Simon : De base, les premières chansons, c’était juste des slogans en fait, sur de la musique électronique. C’est parti de ça de base. Juste des textes, pour avoir un peu… C’était surtout pour le live je pense. La première chanson chantée, Love Addict, qu’on fait qu’en live, c’était juste un slogan pour ajouter cette dimension-là et s’impliquer un peu plus dans le live.

LFB : Est-ce qu’il y avait un truc d’acceptation de ta voix au départ ou pas du tout ? Pourquoi t’es arrivé à ce process du chant ?

Simon : Je pense qu’au début, je ne me disais même pas que je pourrais faire un truc chanté. Enfin, je chantais quand je faisais de la musique et tout, mais j’avais pas l’impression que c’était un truc pour moi. Du coup, c’est venu tout doucement. Maintenant, c’est complètement OK, mais ça a pris un peu de temps.

LFB : Ce que je trouve aussi super intéressant dans ta musique, c’est qu’on est sur un truc de fait un peu désespéré, mais contrairement à beaucoup de projets qui sont très nihilistes, je trouve qu’il y a toujours un vrai espoir auquel se raccrocher à chaque fois sur tes morceaux.

Simon : Grave. Je pense que c’est important quand même. On réfléchit beaucoup, le but c’est pas que tout le monde s’enterre sous terre. Essayer de trouver des trucs. Le fait de mettre des choses tristes en musique, je trouve que c’est déjà un mouvement d’espoir de ouf, d’essayer d’en faire quelque chose de poétique. Je pense que c’est déjà un signe que ça va. Plutôt que de la garder à l’intérieur de soi.

LFB : Et puis c’est un vecteur d’échanges aussi, parce que j’ai l’impression que sur le live, les émotions pures et dures sont des choses qui rapprochent le plus les gens. De se réunir en se disant que ouais, c’est la merde, mais c’est pas grave, ça va aller. Toi qui intervient sur le live, est-ce qu’il y a un travail de transformation ?

Corentin : Il n’y a pas tellement de travail de transformation parce qu’on ne fait qu’exprimer ce qui existe déjà sur scène. Les morceaux sont tels qu’ils sont et ensuite, je me les approprie. J’essaie de voir ce que ça procure comme émotion et j’essaie de le transmettre. Au final, on vit les chansons en direct sur scène de manière très brutale. On est à la même place que les gens qui écoutent je crois. Nous, ça nous fait du bien de jouer sur scène. C’est un peu l’exutoire d’une semaine galère. Je crois que je réfléchis pas trop à avoir comment les gens le reçoivent, mais je crois que les gens le reçoivent de la même manière que moi. Ou en tout cas, il y a des gens qui sortent du concert et qui ont l’impression d’avoir lâché des trucs quoi. Donc c’est cool. Je trouve ça bien.

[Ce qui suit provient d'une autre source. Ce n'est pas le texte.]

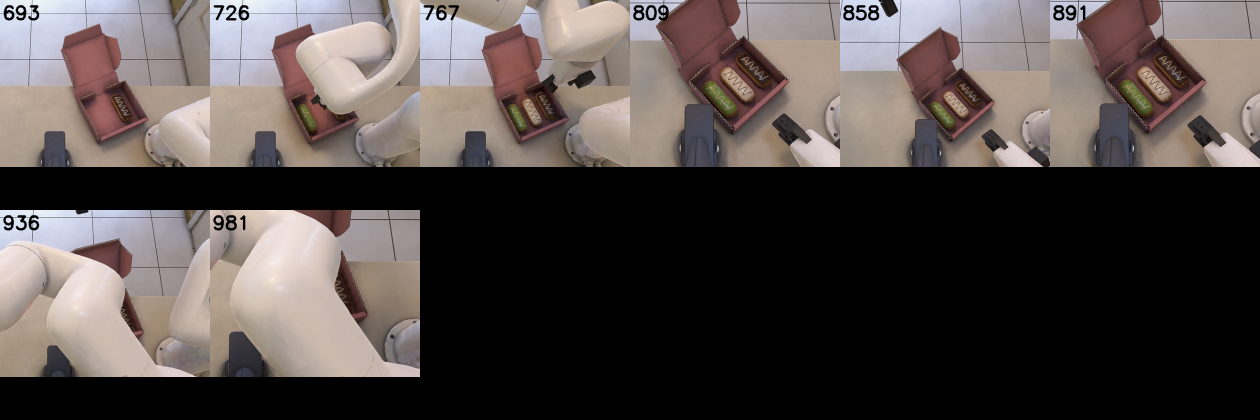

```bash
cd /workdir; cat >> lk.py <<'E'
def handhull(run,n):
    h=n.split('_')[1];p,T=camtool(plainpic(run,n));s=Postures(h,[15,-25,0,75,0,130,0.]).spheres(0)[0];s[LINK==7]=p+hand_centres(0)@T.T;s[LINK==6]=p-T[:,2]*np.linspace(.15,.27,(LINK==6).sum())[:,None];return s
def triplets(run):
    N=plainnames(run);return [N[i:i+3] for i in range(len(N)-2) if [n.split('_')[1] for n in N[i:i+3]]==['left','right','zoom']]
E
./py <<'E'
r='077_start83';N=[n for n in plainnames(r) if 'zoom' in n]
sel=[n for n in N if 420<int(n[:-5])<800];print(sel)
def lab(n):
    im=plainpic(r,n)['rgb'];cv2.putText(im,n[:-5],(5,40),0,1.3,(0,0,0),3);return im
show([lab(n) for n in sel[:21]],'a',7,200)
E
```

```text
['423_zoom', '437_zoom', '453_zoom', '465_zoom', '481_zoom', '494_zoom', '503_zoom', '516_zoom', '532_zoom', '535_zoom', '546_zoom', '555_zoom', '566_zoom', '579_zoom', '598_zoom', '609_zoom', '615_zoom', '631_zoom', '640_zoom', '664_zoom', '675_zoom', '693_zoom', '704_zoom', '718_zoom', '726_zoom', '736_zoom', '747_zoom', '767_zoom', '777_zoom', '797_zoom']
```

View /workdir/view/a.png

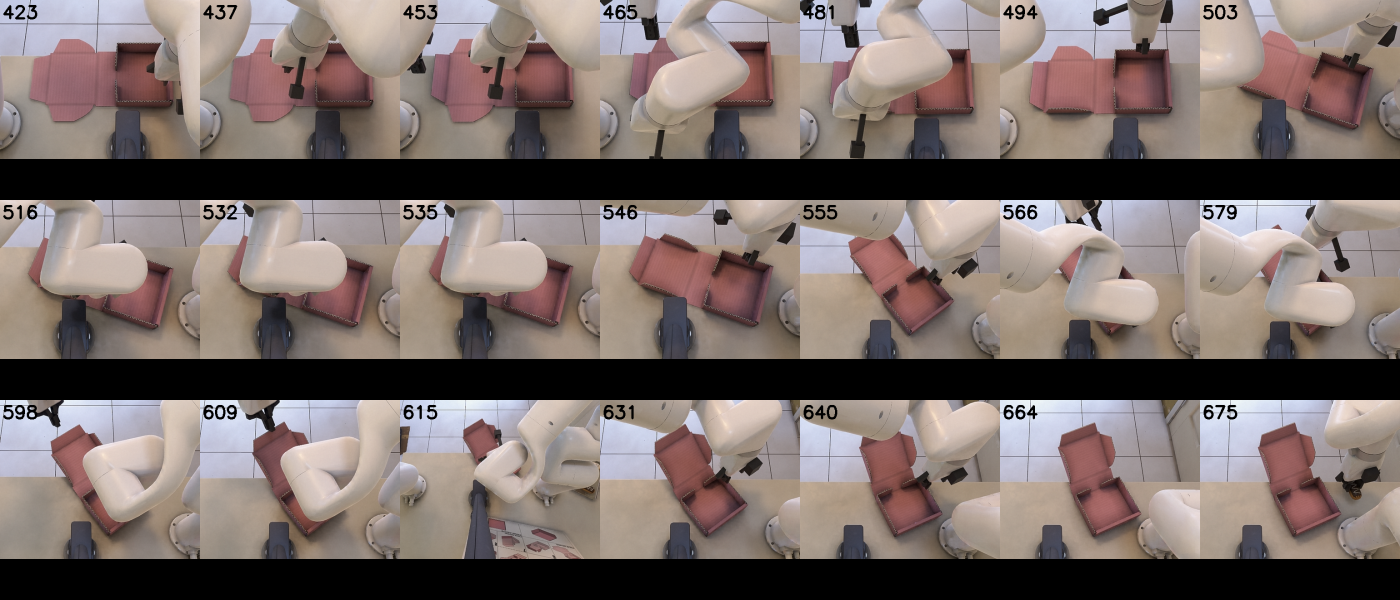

LFB : Si tu composes tout seul, est-ce que t’as besoin d’un soutien sur scène parce que la musique est tellement pure que ça pourrait être violent d’être seul face aux gens ?

Simon : Pas forcément pour la violence, mais j’ai grave besoin de soutien sur scène. J’ai fait une date tout seul parce qu’il n’était pas dispo et il y a juste un truc où c’est trop rassurant de l’avoir avec moi sur scène, parce que les chansons s’impriment sur son visage. Et c’est trop bien pendant un concert, surtout avec des textes comme ça, il y a plein de moments où tu te dis « qu’est-ce que je fais là ? ». Et du coup, il y a toujours moyen de le regarder, et c’est trop bien de sa rattacher à ça, c’est hyper réconfortant. Ce sont des trucs très impudiques aussi et du coup, le faire tout seul, les gens te regardent beaucoup plus.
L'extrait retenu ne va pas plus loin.